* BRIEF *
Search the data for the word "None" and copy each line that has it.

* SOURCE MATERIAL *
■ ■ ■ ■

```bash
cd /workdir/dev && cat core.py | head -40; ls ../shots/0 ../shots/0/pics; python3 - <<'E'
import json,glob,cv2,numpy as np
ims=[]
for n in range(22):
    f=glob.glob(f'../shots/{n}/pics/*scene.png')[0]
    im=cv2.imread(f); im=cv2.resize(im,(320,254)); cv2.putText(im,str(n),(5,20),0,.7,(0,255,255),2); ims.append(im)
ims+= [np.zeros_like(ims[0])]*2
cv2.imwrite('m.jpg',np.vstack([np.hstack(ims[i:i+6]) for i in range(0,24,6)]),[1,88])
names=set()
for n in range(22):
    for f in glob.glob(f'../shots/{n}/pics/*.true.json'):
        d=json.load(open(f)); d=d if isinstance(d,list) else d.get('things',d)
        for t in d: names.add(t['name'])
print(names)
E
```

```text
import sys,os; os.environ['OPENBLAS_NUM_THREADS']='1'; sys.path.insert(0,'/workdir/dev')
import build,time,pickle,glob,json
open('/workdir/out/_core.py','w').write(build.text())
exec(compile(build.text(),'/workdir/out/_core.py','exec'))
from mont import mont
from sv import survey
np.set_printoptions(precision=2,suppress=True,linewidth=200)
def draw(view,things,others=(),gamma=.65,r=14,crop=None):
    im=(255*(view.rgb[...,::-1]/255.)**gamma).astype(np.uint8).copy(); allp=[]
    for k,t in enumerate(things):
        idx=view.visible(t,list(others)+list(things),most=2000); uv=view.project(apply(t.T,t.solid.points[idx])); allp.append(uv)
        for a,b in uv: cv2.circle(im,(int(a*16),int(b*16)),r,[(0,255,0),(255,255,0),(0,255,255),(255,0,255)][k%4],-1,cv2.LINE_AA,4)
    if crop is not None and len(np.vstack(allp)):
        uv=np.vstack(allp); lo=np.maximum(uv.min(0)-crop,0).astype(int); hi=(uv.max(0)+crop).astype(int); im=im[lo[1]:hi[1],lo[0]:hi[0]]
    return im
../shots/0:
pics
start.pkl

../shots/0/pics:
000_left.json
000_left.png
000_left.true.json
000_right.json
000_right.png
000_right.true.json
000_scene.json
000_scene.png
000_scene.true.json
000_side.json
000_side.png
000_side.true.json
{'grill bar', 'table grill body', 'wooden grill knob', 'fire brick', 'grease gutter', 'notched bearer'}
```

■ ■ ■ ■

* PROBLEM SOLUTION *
def draw(view,things,others=(),gamma=.65,r=14,crop=None):
    if crop is not None and len(np.vstack(allp)):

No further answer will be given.